治療はステロイド外用などです。予防と対策は、イエダニではネズミの駆除です。 ツメダニでは布団と部屋の乾燥、掃除、畳の上のじゅうたんをとるなど、ダニの数を減らすことです。各種の駆虫剤も販売されています。

痒みの強い浸潤のある紅斑

マダニ

マダニは野山のみならず、家庭の庭や公園などでもみられます。イヌ・ネコなどにくいついていることもあります。 長野県内には、ヤマトマダニ・シュルツェマダニなどがいます。吸血しますが、痒み・痛みはないことも多く、 イボができたと受診する方もいます。十分吸血すると自然脱落もします。
マダニが他の病原体に感染していると、種々の病気を起こすことがあり、全世界で風土病として各種疾患が知られています。 日本ではリケッチアによる日本紅斑熱、ツツガムシ病、また昨今話題になった、 ウイルスによる重症熱性血小板減少症候群(SFTS)などがあり、SFTSでは死亡例もでています。
マダニに刺された場合は、引きちぎらず、医療機関を受診してください。自然にとれた場合でも、 周囲に大きな紅斑や発熱などがないか、1~2週間は注意深く見てください。
野山に行く際には、なるべく皮膚が露出しない服装にしましょう。虫よけ剤の効果もあると言われています。

(左・中央)首・下腿に食いついており、周囲に紅斑があります。
(右)Tick Twisterで咬器を残さずとれました。

■疥癬(かいせん)

疥癬虫:ヒゼンダニが皮膚に寄生するもので、ヒトからヒトに感染します。家族間、病院内、老人施設等での寝具や衣類を介しての感染で、 性行為感染もあります。
通常の疥癬は痒みが強く、痂疲がめだつことが多いです。

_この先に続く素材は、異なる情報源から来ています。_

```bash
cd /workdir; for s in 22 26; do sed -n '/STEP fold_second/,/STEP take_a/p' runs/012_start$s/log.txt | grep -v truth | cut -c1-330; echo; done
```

免疫低下を背景にした角化型疥癬は、ヒゼンダニの数が非常に多く、 感染力も強いです。
診断は、手指間などの疥癬トンネルや外陰部等の皮疹の痂疲から、顕微鏡で虫体・卵を検出します。ダーモスコピーも有用です。 流行状況を頭に入れ、その目でみないと難しいです。
治療はフェノトリンローションの外用、イベルメクチンの内服などです。感染対策も必要です。

(岡谷市民病院祭、皮膚科展示資料、2017年、を加筆・訂正)

(左)通常疥癬:痒みの強い、痂疲のある紅斑。
(中央)角化型疥癬:痒みの程度は様々です。
(右)ヒゼンダニ;おなかに多数の卵があります。

(上)通常疥癬:痒みの強い、痂疲のある紅斑。
(中)角化型疥癬:痒みの程度は様々です。
(下)ヒゼンダニ;おなかに多数の卵があります。